Earlier in the summer, the ABC15 Investigators linked nearly 50 weapons to non-violent crimes in the Phoenix and Glendale area.

14 COMMENTS

  1. You can’t have it both ways; either they were tracking the firearms, or they were not tracking the firearms. Because the firearms can be linked to the program, I am pretty sure they are being tracked.

      • Your right they aren’t GPS enabled guns floating around AZ and northen Mexico, but they can track the firearm by the serial.
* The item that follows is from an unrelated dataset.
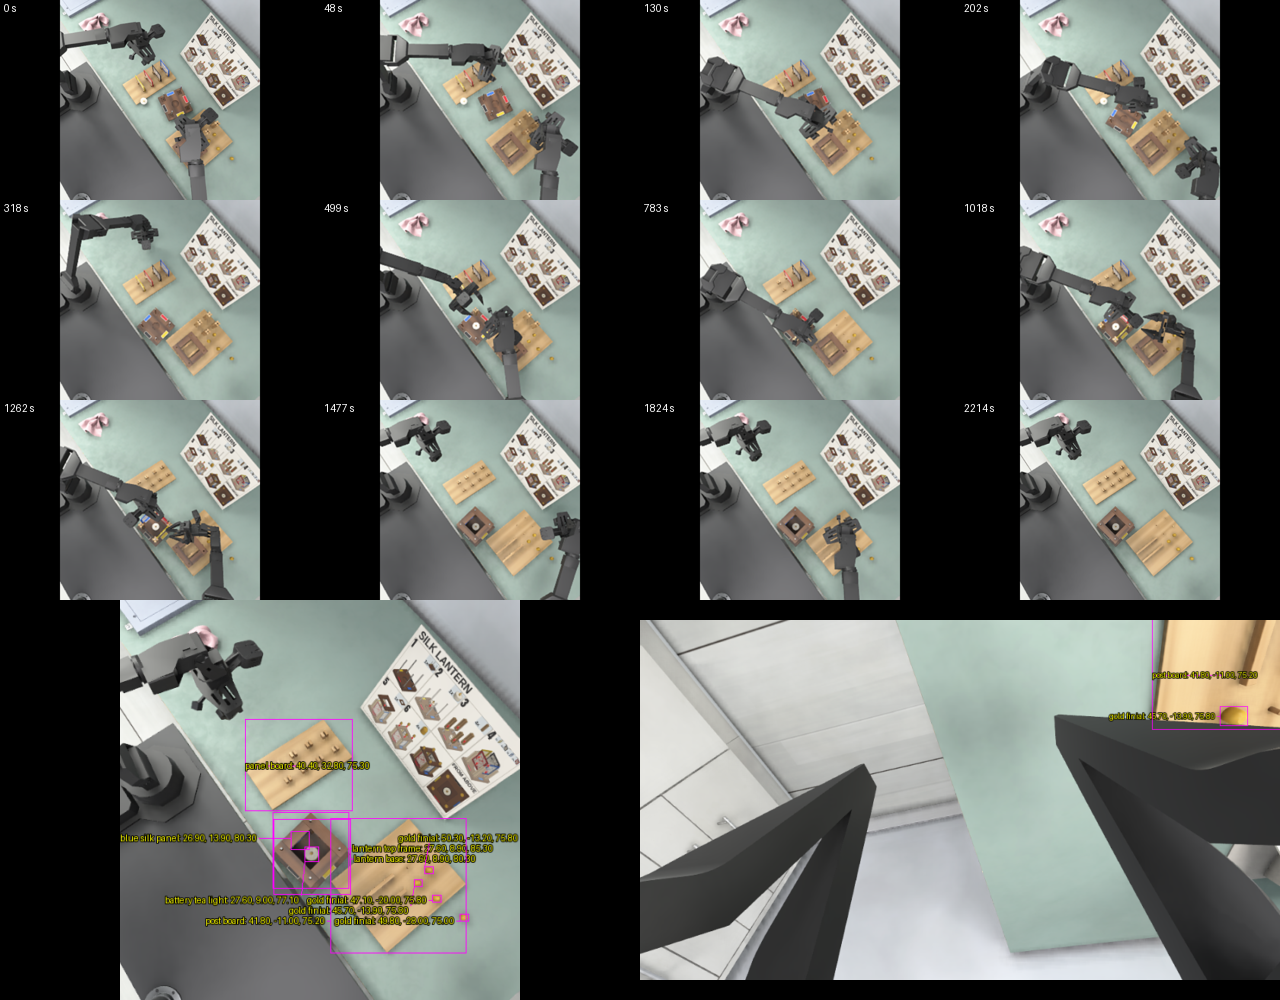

Where it ends up and what crimes it is used in, that is exactly how they planned to track them through the ops. Did you really expect them to detach an agent with GPS finder for every gun sold? This is how you track firearms, it is a wait and see kind of game. They are tracking the firearms through the ATF’s e-Trace database. Every time someone is caught with a gun and the police log it, the ATF add it to the file, it’s not a proactive approach but it is safer and easier to track them than a hands on man on the ground approach.

        • May be, but that practice is illegal. Allowing the guns to walk makes the ATF a conspirator in whatever happens with the guns. Same as if you supplied a gun to a criminal.

          • Not at all. Because they set this up as an approved undercover operation they are allowed to commit certain crimes in a good faith effort to catch criminals.
            Here is a little background in covert policing by the Stanford Law Review.
            http://legalworkshop.org/2010/02/24/breaking-the-law-to-enforce-it-undercover-police-participation-in-crime

            Yes this was a bungled sting operation, but it was a legal bungled sting operation. And as sad as it is that people are being killed by this, the ATF cannot be charged with homicide or even negligent homicide as a result of their actions.

            The laws regarding covert policing should be changed, but under current regulation this was all an above board operation.

            • Not if it can be proven that the ATF had no intention of tracking the guns. And given that they have no authority to enter Mexico, I find it hard to believe that they ever intended to track them. Now PROVING that is a different story. But if it’s proven that they did not intend to track them, or knew it would be impossible/illegal to track them into Mexico, they will have a hard time preserving immunity.

            • If you believe this BS was ever intended to do anything except run up some numbers for Obama to use I feel sorry for you. You must be the proud owner of a number of bridges.

  2. My favorite is the “semiautomatic assault rifle” description. Although it’s still incorrectly called an assault rifle, at least the journos didn’t go around claiming the AK was automatic, a machine gun, a baby killer, built from the hides of baby seals, nor that it featured “a shoulder thingy that goes up”.

  3. What’s really funny is watching anti-gun bloggers such as MikeB and Japete continue to stick their head in the sand and pretend that this is no big deal. Not surprisingly, they both refuse to answer the question on how many deaths or recovered guns it would take before this could be considered a big deal. It must be tough to blindly support such an incompetent governmental organization.

    • It must be tough to blindly support such an incompetent governmental organization.

      Nah. They do it all the time. I think of it as a kinship among incompetents.

      • Hey, come on, it pays the rent. They only write what they are told to write, writing the truth would be the same as writing a resignation and would never get past their editors. Does that make them whores? Yes, but at least they are honest whores. They give what they are paid for.